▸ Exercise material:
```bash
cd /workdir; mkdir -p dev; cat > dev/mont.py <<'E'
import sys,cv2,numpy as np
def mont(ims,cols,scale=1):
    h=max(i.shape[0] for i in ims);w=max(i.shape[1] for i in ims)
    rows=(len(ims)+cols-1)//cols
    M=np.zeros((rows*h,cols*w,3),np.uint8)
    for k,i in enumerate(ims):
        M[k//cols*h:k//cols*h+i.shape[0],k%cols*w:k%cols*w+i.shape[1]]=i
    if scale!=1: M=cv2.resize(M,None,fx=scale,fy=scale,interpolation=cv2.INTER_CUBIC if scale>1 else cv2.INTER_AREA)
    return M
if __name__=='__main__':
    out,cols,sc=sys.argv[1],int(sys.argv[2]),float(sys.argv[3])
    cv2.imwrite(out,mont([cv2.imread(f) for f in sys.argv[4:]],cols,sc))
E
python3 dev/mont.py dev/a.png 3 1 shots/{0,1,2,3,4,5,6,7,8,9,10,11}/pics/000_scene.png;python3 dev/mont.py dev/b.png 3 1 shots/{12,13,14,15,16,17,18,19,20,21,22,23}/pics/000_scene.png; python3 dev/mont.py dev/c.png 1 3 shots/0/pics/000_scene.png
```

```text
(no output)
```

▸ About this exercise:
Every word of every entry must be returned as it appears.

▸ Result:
```bash
cd /workdir; mkdir -p dev; cat > dev/mont.py <<'E'
import sys,cv2,numpy as np
def mont(ims,cols,scale=1):
    h=max(i.shape[0] for i in ims);w=max(i.shape[1] for i in ims)
    rows=(len(ims)+cols-1)//cols
    M=np.zeros((rows*h,cols*w,3),np.uint8)
    for k,i in enumerate(ims):
        M[k//cols*h:k//cols*h+i.shape[0],k%cols*w:k%cols*w+i.shape[1]]=i
    if scale!=1: M=cv2.resize(M,None,fx=scale,fy=scale,interpolation=cv2.INTER_CUBIC if scale>1 else cv2.INTER_AREA)
    return M
if __name__=='__main__':
    out,cols,sc=sys.argv[1],int(sys.argv[2]),float(sys.argv[3])
    cv2.imwrite(out,mont([cv2.imread(f) for f in sys.argv[4:]],cols,sc))
E
python3 dev/mont.py dev/a.png 3 1 shots/{0,1,2,3,4,5,6,7,8,9,10,11}/pics/000_scene.png;python3 dev/mont.py dev/b.png 3 1 shots/{12,13,14,15,16,17,18,19,20,21,22,23}/pics/000_scene.png; python3 dev/mont.py dev/c.png 1 3 shots/0/pics/000_scene.png
```

```text
(no output)
```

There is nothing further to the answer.